There are many books that can contribute to change in your life. Indeed, Scripture is life-changing and extremely profound. Any reader of my past articles is well aware that I defend the veracity of Scripture and hold it in the highest regard. Yet I am also a lover of Greco-Roman mythology, Egyptian, Norse and others. Greek and Roman mythology, history and philosophy have always held my interest and enabled me to learn more about the world around me by utilizing concepts and ideas and filtering them through the lens of Scripture. 

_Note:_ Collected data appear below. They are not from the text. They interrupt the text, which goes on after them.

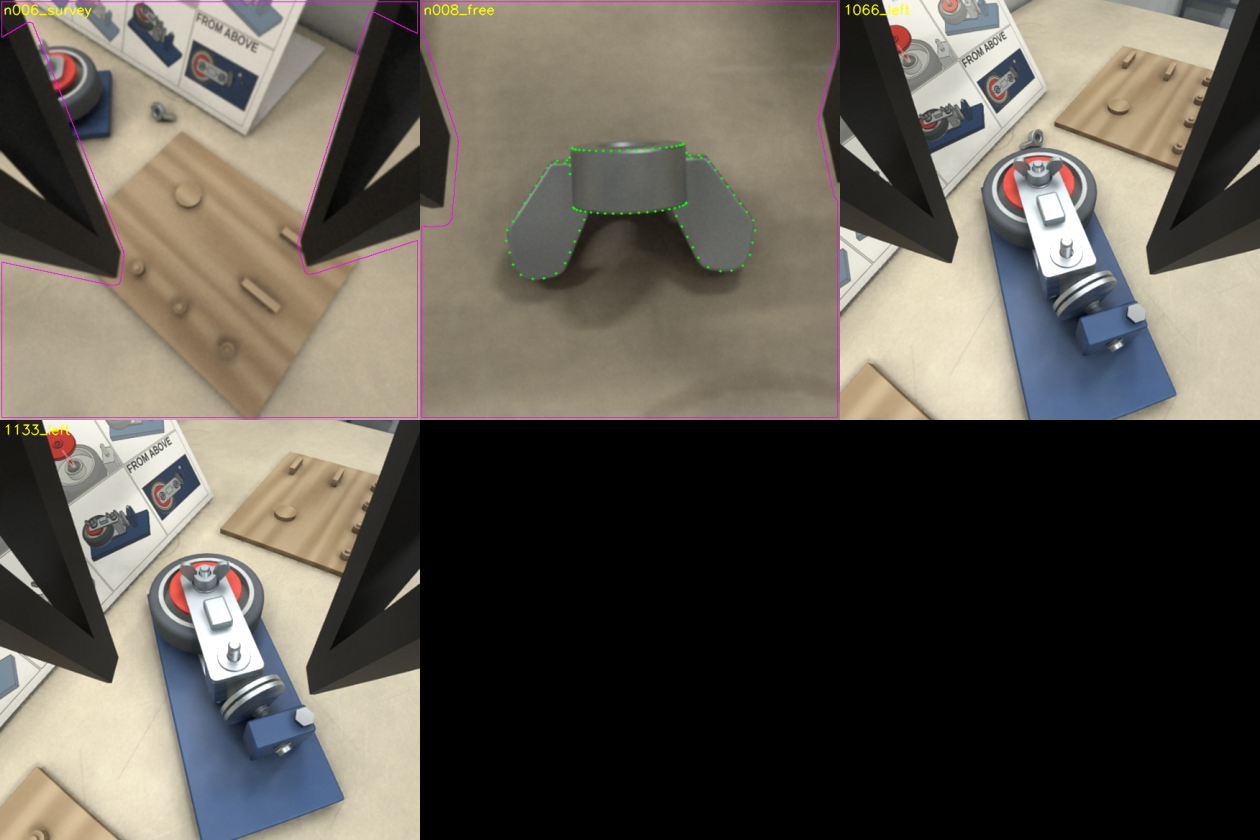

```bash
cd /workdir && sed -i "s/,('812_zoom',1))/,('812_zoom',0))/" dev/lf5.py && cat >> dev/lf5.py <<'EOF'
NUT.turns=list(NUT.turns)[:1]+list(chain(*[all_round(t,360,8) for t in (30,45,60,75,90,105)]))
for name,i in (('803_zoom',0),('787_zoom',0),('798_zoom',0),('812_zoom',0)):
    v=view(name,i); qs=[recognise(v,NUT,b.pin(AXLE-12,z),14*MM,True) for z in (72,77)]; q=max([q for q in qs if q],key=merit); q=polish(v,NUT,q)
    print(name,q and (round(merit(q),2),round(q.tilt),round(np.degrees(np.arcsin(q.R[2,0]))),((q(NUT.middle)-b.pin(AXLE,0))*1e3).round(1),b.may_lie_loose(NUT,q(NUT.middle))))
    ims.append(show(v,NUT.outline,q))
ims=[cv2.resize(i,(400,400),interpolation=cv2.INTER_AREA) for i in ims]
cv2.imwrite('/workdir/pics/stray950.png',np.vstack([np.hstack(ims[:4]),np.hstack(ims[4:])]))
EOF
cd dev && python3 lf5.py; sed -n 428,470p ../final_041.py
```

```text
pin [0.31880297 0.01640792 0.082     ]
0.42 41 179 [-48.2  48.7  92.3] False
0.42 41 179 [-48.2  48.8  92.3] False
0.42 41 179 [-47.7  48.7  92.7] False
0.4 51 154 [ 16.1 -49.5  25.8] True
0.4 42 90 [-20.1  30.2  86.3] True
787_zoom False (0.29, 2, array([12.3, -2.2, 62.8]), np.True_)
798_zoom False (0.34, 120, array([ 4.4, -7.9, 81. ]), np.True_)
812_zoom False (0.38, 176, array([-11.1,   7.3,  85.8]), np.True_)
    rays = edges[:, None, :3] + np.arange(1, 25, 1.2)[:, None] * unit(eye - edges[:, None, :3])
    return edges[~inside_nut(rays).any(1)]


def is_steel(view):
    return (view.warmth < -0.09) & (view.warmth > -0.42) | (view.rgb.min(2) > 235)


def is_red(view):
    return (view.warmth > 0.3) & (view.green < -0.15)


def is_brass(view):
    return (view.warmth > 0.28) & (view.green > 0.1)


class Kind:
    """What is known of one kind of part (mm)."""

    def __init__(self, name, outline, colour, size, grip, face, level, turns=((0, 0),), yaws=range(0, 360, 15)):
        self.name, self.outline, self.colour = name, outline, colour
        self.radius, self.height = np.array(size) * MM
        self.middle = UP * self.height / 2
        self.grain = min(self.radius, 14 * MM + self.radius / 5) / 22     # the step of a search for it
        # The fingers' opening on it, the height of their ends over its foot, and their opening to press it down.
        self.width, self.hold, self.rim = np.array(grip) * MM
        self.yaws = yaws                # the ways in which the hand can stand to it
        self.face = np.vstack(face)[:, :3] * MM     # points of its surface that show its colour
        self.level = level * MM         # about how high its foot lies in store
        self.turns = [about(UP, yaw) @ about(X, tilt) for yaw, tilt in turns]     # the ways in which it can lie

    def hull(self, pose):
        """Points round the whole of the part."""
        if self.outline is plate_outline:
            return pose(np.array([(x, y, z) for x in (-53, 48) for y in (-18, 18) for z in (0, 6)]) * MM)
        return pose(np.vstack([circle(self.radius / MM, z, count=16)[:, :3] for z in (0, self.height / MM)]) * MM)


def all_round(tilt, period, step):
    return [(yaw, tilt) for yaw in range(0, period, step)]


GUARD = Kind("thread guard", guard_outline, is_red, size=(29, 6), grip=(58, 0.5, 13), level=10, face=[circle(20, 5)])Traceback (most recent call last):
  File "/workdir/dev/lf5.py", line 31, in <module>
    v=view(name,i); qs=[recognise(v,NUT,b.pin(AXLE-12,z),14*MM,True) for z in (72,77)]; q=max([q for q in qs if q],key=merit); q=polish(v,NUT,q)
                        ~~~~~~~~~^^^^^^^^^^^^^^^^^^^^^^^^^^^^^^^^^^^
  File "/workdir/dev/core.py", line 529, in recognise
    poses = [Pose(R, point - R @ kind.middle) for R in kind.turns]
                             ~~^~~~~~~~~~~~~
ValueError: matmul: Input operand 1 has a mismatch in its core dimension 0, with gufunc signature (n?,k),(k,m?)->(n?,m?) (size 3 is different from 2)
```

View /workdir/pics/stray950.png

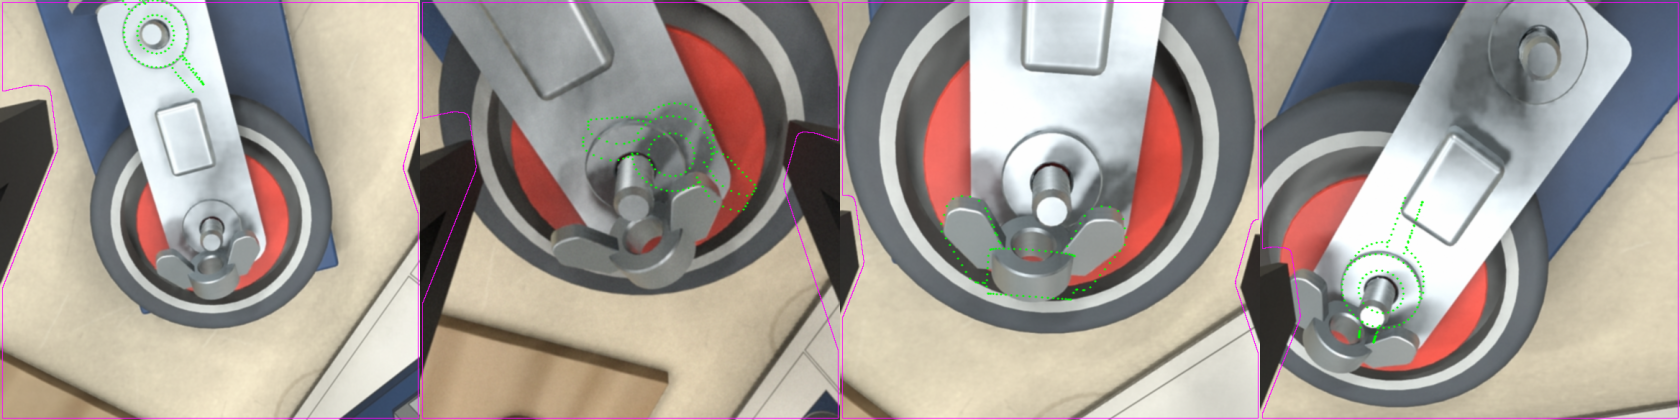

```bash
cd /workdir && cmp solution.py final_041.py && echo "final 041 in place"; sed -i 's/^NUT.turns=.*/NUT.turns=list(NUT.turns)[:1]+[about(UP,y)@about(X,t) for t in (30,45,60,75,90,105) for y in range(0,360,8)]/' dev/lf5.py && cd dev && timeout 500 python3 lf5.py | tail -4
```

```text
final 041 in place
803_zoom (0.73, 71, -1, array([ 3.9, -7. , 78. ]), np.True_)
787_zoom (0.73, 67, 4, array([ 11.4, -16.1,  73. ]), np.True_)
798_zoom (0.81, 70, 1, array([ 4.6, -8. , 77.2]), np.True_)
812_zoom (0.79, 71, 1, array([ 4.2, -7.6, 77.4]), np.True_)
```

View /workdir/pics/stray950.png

So what is the whole point? Almost there, bear with me. I have completed my life up to the present time - my story continues today. And yourself? You are exactly where you need to be at in the story of your life. Whether you are to learn from an experience or grow from a conflict, take small comfort that you are where you need to be at this moment in time. Simply bear in mind that the story is not yet over. I find that literature can provide an escape from this reality (which itself is not bad - we are humans taking on the role of our Creator by engaging in sub-creation), and emotions can be influenced by literature, can influence literature, and certainly our emotions have an influence on everyone around us. There are a thousand other points I wish to make and things I wish to say, but I shall save those for another day. To me, life is a grand mystery, and the inclusion of God in my life and my belief that He guides my life gives me comfort but also fills me with meaning and purpose. As sin-corrupted human beings, we make mistakes, and we sometimes fail. But I find that events in life can only be considered a "failure" if you choose to disregard the lessons you ought to have taken away from those experiences and if you choose to not allow that "failure" to somehow become a success.

Over the course of this past year, I have learned a lot. Literature, experience (especially learning about emotions), time spent with family and friends and a plethora of other things has contributed to my understanding of the world around me and my understanding of God, Scripture, and it has helped me to come to some sort of understanding with the ancient Greek aphorism "know thyself." C.S. Lewis once noted on experience, "Experience is a brutal teacher, but you learn. My God, do you learn." What does it all add up to? There are a dozen different conclusions I could make, and there are a lot of other things we could discuss. This is not the best article I have ever written nor is it intended to be the last, but it serves as more of a self-reflection on what has passed and what is to come. But please, do not let the darkness of your past cloud the promise of the present or the possibility of the future. Life is a challenge: accept it and face it head on. Discover what purpose you were created for, and live that purpose out to the best of your abilities. If I have learned anything this year, it is simply this: I have become once again like a child. 

Lewis once remarked that "I wrote this story for you, but when I began it I had not realized that girls grow quicker than books. As a result you are already too old for fairy tales, and by the time it is printed and bound you will be older still. But some day you will be old enough to start reading fairy tales again." I am old enough to read fairly tales again - from Tolkien and Lewis, from Greek to Roman myths, from Germanic folklore collected by the Brothers Grimm and many others. I am old enough to accept Scripture as the ultimate story - the myth come true, the greatest story ever told that spans the corners of space and time and fills my life and the universe with meaning. Emotions and literature - but more importantly my Creator - have taught me to be like a small child again. Sometimes all it takes for us to move forward in life is to view life through the eyes of a small child: we spend our childhood trying to grow up, and much like we long evermore for a return to that Edenic paradise we lost so long ago, we spend our adult lives longing to be young again.